Commenting on the report, Phil Andrew, CEO of StepChange, says:

“This report paints a picture of a nation sleep-walking into a debt crisis. Despite a bold initial reaction to the pandemic, the government and financial services sector’s toolkit of responses has not evolved, and the result is a spiralling number of people being plunged into debt due to Covid-19. And the worst is yet to come.

“This winter, a second national lockdown will drive unemployment, reduced hours and rising energy bills, all of which is hampering economic recovery.
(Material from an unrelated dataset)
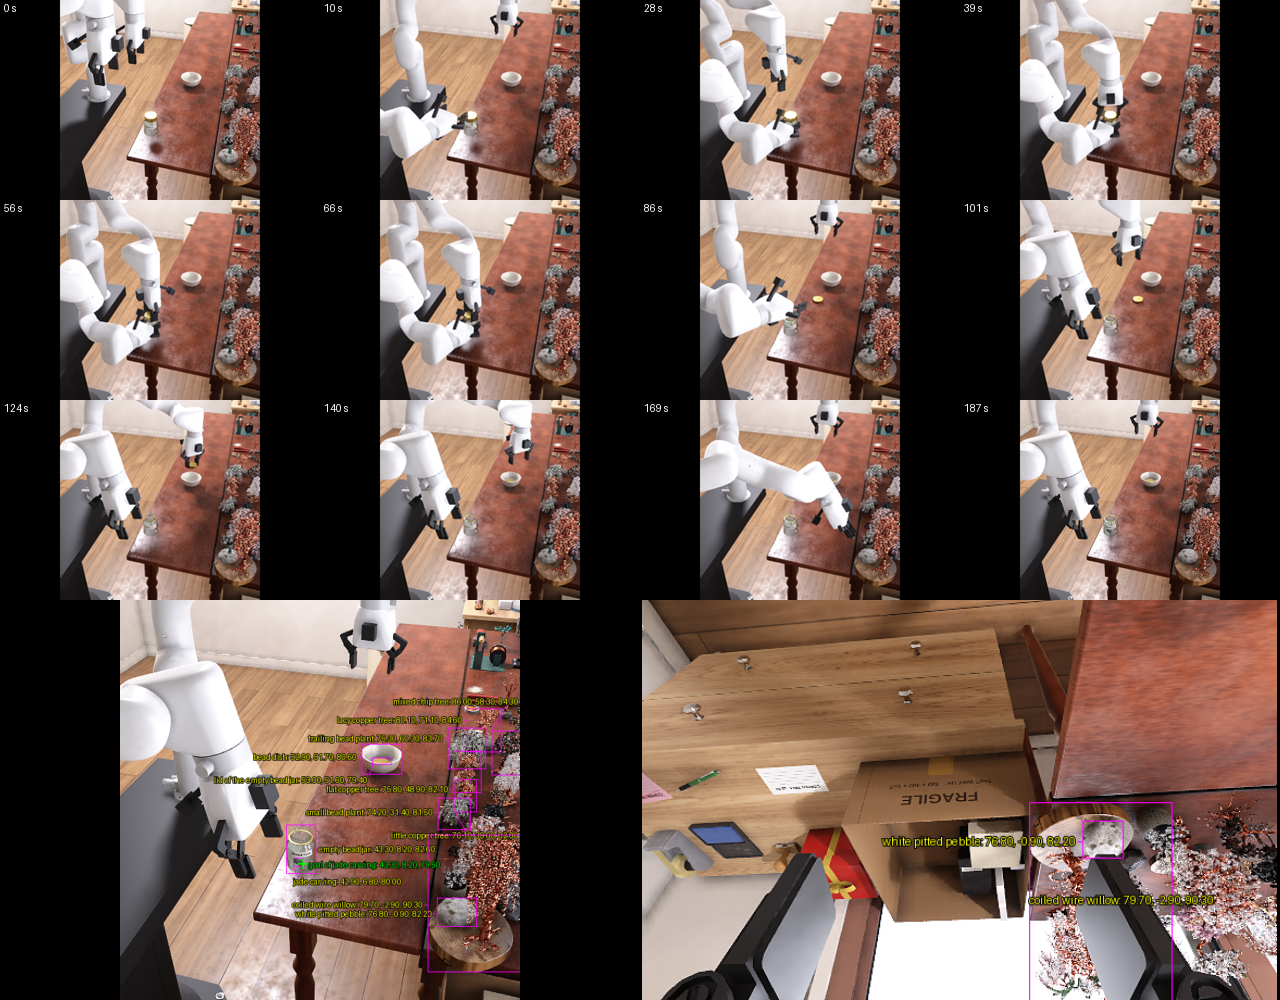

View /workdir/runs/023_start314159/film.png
Without a bold, long-term vision for those financially affected by the pandemic there is a real danger of lasting economic and social damage that will deepen inequality, jeopardise the government’s levelling-up ambitions and act as a drag on economic recovery.

“Strengthening short-term protections like furlough will buy time for those experiencing temporary financial difficulty. Now we need to see the Government provide targeted funding that can enable households to exit safely from coronavirus debt. Concentrating support in this way can reduce the hardship and damaging impact of long-term debt on health, mental health and the economy, as well as countering the impact of coronavirus on inequality.”